When I was struggling my entire record was about the drive to succeed and defiance towards my situation. I was trying to make something of myself and reconcile all the amazing talented people who’d come before me, and wondering if I could ever break into that world. So now that I’m flying all over the place, from LA to Dallas, I’m playing all these shows and I don’t have to worry about where my next meal is going to come from.
But with fame and success, as with any good Cinderella story, come a whole slew of new problems and anxieties. Matching the success of “Glitter and Gold” and “Fire” is not lost on Courtney, but if he could write a hit while sleeping in the car, he can do it in the studio.
I try to just make music that I love and not think too much about how successful it’s going to be later,” shares Courtney. I never thought the tracks that I wrote were ever going to be as big as they turned out to be, but they came from a very passionate and honest place, and I think that resonates with people. So if I can just continue to do that, to continue to find things that mean a lot to me that I have a reason to write about, then I think we’ll be alright.

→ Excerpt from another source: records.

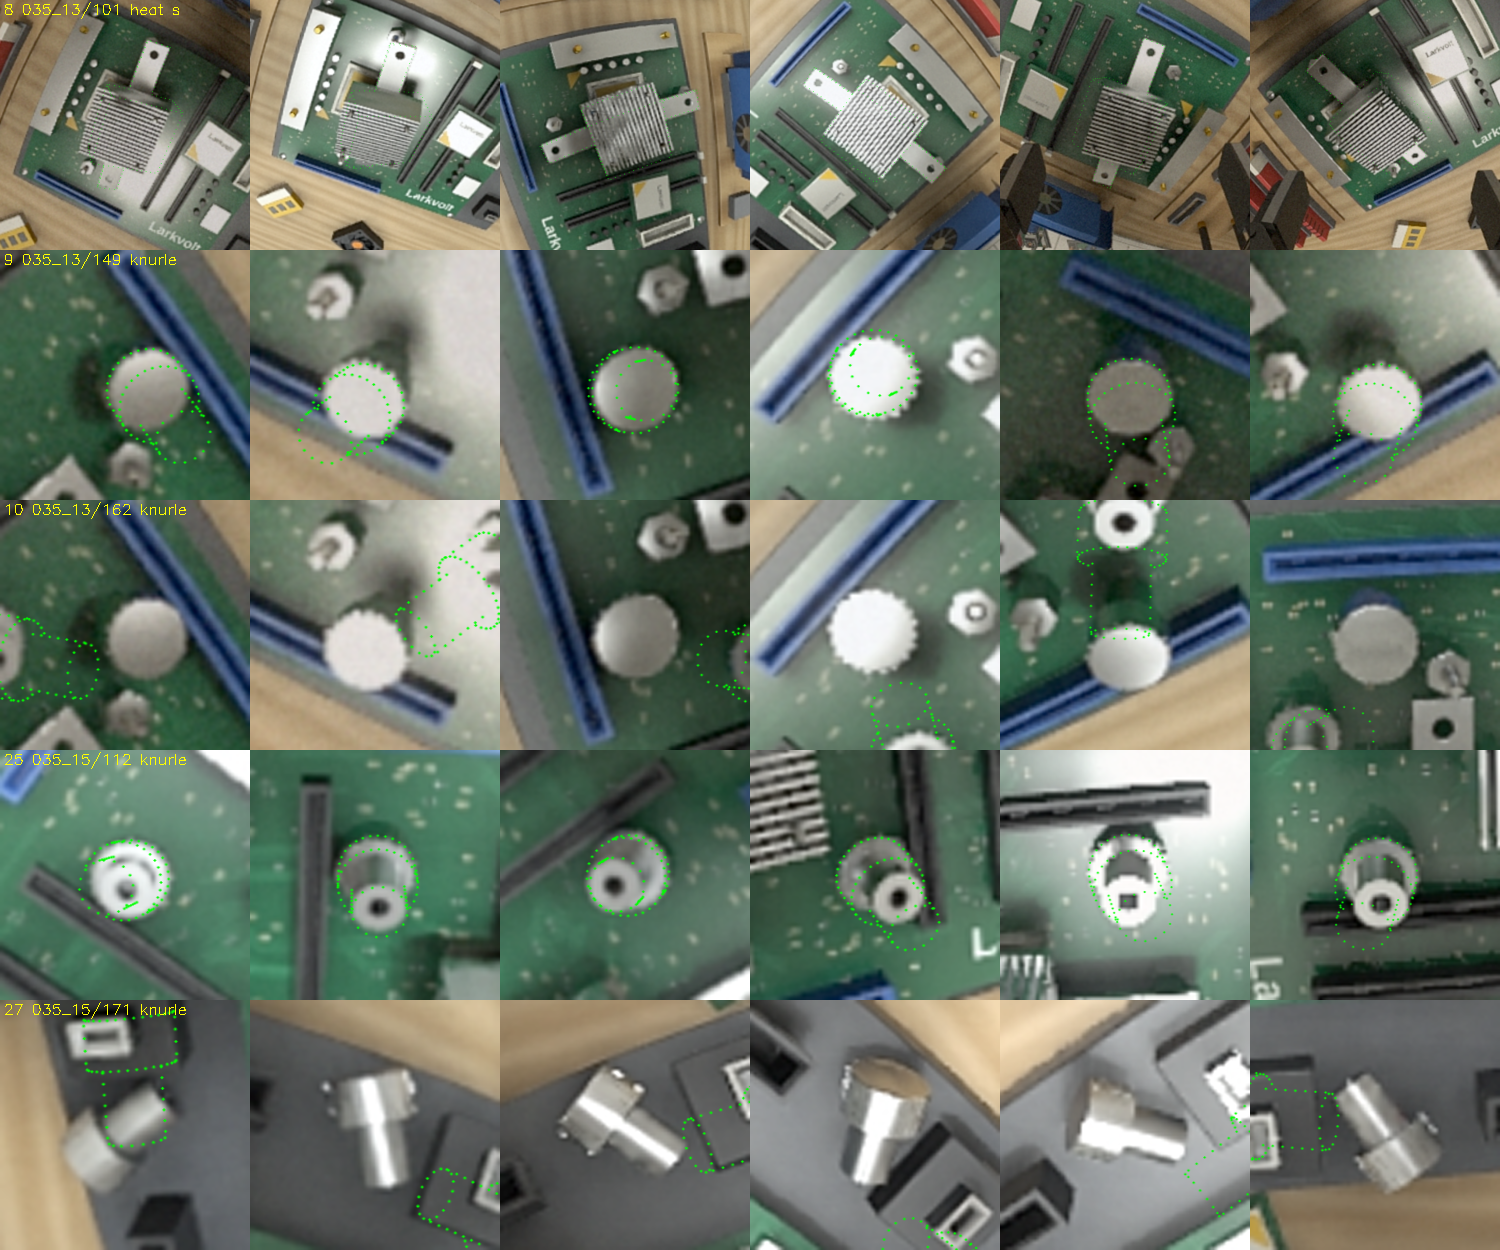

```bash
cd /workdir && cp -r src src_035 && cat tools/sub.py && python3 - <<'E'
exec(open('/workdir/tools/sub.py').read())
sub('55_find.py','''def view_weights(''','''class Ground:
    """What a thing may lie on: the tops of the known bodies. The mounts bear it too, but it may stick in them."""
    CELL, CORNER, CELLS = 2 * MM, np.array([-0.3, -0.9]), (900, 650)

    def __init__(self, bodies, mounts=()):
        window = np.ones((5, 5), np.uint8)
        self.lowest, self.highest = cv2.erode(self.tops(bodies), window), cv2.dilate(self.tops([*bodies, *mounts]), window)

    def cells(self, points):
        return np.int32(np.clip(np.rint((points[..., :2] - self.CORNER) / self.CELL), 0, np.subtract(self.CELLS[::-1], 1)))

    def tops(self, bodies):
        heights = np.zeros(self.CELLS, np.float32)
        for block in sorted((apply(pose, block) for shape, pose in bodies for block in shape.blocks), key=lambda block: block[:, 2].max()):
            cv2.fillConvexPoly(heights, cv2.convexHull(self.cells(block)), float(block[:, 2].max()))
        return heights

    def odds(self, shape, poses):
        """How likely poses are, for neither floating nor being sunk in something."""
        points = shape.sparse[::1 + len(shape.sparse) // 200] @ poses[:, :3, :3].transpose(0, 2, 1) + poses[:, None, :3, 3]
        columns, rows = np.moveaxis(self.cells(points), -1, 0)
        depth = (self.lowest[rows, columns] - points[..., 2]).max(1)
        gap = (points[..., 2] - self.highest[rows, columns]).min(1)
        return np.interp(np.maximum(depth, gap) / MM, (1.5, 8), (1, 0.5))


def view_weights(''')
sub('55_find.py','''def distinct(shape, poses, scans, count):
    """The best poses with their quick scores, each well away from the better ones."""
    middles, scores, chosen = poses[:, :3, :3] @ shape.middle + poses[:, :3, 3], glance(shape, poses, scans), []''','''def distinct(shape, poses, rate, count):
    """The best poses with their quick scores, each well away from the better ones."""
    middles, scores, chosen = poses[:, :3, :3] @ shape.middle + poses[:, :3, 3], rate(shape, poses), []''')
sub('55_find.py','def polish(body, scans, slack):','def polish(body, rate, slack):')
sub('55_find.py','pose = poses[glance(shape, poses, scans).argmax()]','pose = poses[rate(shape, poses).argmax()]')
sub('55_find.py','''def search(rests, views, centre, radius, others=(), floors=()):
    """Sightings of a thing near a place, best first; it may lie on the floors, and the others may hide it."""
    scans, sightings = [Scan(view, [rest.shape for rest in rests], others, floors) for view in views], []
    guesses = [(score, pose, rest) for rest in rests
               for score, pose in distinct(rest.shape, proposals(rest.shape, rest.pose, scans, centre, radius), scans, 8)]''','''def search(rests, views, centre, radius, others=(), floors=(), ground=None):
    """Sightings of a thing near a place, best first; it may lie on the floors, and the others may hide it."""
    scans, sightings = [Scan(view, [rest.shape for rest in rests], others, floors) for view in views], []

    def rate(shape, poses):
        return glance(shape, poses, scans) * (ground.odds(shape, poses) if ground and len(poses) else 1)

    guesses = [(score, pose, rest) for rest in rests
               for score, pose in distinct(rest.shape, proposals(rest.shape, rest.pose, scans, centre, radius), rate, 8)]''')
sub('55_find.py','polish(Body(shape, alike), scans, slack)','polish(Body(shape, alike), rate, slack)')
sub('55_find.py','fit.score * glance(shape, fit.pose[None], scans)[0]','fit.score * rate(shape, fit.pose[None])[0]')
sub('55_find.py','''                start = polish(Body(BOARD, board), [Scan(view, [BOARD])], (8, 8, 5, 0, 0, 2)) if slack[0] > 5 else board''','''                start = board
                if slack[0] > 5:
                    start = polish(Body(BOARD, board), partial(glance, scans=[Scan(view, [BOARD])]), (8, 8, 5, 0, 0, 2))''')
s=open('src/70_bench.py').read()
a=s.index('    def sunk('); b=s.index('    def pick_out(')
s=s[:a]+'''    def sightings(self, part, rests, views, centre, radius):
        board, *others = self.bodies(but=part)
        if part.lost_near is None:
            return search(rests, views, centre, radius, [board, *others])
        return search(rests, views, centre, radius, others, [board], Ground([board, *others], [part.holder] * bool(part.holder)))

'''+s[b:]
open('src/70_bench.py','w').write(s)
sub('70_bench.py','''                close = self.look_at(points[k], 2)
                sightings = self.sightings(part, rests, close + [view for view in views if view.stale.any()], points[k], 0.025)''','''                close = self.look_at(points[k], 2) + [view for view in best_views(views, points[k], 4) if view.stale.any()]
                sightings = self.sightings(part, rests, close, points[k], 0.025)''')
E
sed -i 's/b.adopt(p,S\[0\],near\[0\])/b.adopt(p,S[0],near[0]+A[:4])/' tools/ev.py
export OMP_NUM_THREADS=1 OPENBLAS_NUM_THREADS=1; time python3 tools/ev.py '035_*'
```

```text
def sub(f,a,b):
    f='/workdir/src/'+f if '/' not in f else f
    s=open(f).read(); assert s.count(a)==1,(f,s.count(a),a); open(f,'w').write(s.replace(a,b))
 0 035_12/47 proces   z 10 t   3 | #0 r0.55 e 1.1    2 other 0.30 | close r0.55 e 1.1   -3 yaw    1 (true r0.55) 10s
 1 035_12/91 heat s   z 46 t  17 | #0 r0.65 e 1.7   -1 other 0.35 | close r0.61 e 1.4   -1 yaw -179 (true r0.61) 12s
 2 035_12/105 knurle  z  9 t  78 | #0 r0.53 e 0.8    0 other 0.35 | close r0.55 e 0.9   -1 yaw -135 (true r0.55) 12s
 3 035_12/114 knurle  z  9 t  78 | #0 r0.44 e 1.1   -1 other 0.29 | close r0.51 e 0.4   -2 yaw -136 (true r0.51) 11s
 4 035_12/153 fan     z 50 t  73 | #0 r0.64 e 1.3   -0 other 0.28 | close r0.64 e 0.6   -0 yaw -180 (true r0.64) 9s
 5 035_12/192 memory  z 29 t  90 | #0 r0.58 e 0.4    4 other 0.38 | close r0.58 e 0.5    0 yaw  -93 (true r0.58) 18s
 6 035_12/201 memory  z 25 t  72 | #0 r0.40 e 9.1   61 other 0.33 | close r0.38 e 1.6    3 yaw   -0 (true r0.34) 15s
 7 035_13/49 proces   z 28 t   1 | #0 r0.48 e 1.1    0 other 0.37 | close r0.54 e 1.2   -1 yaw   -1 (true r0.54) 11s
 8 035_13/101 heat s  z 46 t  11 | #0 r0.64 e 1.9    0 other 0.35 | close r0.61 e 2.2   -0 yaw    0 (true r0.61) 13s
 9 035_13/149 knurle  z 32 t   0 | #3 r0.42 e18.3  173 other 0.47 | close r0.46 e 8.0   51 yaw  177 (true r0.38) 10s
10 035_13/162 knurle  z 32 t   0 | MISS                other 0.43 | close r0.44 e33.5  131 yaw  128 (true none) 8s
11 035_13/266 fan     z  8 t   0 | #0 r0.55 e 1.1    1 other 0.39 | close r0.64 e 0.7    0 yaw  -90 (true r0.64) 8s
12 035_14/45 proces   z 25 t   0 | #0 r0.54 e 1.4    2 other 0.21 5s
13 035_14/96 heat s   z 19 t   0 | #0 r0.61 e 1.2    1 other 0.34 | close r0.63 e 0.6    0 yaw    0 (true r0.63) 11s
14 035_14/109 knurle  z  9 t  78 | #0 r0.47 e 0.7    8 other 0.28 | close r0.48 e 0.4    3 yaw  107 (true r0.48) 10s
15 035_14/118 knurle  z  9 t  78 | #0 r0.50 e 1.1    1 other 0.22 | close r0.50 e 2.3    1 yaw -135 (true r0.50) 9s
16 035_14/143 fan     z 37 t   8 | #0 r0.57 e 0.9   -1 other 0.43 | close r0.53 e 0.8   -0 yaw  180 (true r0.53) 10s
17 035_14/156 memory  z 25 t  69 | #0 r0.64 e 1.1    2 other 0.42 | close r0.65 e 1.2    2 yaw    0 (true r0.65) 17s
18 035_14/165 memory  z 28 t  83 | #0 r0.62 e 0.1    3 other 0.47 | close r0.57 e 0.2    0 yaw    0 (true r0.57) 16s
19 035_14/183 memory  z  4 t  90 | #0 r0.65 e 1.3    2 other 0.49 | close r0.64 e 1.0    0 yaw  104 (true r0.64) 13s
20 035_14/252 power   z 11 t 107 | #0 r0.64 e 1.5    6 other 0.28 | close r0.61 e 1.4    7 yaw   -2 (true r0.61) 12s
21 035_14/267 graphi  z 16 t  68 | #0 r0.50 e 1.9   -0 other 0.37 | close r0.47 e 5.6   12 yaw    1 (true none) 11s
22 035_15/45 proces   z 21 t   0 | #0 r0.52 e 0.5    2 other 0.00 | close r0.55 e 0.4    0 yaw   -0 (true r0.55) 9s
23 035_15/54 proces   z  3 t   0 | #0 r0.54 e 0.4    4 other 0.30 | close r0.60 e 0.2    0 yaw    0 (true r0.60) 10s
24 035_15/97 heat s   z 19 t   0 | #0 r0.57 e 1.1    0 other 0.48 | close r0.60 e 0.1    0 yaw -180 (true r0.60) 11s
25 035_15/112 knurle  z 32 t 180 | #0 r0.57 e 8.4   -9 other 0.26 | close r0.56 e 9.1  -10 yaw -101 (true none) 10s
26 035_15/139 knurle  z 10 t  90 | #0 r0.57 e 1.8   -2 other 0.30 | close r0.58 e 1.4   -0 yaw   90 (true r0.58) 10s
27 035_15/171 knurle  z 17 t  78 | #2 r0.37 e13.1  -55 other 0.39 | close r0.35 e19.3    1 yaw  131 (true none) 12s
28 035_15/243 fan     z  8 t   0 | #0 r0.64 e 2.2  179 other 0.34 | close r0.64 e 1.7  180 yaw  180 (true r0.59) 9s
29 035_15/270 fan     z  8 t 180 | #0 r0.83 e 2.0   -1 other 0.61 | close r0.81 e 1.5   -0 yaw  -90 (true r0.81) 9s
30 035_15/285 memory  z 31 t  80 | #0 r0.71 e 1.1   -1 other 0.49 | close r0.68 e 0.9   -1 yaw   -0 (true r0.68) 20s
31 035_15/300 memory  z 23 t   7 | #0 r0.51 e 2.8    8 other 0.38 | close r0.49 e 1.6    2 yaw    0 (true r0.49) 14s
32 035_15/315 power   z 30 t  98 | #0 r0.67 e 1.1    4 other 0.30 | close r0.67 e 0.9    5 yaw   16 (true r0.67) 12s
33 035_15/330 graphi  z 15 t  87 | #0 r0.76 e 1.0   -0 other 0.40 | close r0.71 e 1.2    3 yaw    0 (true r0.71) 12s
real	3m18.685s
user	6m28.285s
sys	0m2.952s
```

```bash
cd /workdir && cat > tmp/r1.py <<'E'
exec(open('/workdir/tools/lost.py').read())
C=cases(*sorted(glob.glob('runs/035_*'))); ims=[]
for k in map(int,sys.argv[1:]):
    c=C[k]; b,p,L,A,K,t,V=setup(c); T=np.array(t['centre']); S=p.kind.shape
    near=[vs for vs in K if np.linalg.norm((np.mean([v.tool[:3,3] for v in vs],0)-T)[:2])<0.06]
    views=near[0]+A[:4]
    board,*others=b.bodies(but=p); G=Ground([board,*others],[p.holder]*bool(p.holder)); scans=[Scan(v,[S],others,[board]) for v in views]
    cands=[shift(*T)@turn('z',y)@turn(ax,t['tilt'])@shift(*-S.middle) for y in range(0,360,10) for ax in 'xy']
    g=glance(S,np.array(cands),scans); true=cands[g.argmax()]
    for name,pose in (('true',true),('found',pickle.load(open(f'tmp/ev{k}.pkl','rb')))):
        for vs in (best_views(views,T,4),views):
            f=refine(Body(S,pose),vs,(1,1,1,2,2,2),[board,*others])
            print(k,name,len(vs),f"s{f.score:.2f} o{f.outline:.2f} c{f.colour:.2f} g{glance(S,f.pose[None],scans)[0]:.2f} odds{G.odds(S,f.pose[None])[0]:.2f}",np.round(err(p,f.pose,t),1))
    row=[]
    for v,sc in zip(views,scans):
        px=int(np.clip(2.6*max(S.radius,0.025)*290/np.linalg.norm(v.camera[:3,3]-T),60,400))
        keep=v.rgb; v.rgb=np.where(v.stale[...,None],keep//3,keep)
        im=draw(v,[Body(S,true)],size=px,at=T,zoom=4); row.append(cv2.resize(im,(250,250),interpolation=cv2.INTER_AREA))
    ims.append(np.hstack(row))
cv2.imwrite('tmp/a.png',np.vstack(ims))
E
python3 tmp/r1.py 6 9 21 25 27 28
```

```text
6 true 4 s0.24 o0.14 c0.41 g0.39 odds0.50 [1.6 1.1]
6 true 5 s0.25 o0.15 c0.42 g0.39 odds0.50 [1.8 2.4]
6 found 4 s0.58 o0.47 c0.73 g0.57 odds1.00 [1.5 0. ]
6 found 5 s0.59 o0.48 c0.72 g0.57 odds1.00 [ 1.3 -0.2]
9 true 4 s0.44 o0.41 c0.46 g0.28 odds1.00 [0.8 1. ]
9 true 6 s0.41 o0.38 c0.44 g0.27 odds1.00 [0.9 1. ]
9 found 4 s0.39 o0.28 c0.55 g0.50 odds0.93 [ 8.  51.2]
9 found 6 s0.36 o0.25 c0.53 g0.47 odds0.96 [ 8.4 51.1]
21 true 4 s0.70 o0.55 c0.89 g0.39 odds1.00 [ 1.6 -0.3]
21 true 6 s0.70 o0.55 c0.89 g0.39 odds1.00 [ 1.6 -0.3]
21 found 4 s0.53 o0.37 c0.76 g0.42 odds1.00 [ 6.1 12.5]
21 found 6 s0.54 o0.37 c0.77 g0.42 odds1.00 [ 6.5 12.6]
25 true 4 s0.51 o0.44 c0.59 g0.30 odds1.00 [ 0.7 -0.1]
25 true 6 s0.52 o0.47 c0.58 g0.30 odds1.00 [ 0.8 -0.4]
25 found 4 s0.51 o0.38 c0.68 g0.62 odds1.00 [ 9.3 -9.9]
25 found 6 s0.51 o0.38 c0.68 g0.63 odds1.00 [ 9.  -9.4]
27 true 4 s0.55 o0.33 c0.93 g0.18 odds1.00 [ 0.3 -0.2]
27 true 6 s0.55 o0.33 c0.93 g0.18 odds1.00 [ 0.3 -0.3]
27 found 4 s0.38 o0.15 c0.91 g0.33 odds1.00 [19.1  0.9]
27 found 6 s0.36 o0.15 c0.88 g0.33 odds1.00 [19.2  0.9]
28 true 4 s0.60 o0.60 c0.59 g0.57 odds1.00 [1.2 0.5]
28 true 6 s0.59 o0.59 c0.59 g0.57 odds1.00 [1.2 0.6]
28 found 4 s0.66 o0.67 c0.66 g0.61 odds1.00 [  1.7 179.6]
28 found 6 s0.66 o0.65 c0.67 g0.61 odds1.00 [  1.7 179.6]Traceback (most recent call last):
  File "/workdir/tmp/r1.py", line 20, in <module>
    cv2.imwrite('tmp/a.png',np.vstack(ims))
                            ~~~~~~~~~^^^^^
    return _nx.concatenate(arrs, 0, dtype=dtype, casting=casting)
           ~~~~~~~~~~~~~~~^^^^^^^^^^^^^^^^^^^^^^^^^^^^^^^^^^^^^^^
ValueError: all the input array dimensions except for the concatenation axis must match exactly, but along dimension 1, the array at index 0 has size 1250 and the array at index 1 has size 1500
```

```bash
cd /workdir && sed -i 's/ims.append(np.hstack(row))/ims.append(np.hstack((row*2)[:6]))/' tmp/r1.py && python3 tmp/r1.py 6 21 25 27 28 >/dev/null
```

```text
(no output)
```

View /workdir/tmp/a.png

Live, Courtney tries to channel his gratitude, humbleness, and passion to his audience in the best ways he knows how, but as a lone, still-breaking-out acoustic guitarist on a stage, he isn’t naive to the difficulties of his position. With a laugh, he explains that he only plays acoustic because it’s so cheap, but that he wants (you can hear the delirious need in his voice), really wants a band–why? So his music can be “hot and sweaty, and full of bodily fluids.” But until then, he tries to flesh it out, not with a backing band or more instruments, but with a bit of English bravado and personality, and in his personal experience, L.A. crowds have been the nicest so far.
I beat the guitar up a lot, I sweat a lot, I try to involve the audience as much as possible and have a real dialogue going on. I think when it’s acoustic it gives you more of an opportunity to do that. You can talk to individual people–and it’s a little bit more appropriate and interesting when it’s one guy with a guitar, rather than a whole band. But LA crowds are much friendlier than London crowds, and much cooler and reserved than Glasgow crowds. They won’t throw bottles of piss and spit at you, but they will leave and turn around to ignore you if you’re no good.
Barns Courtney makes his return to the historic Troubadour on September 8, with his much anticipated debut on the way. He will also embark on a tour with Tom Odell as direct support. You can catch them both at The Belasco in Los Angeles on October 25.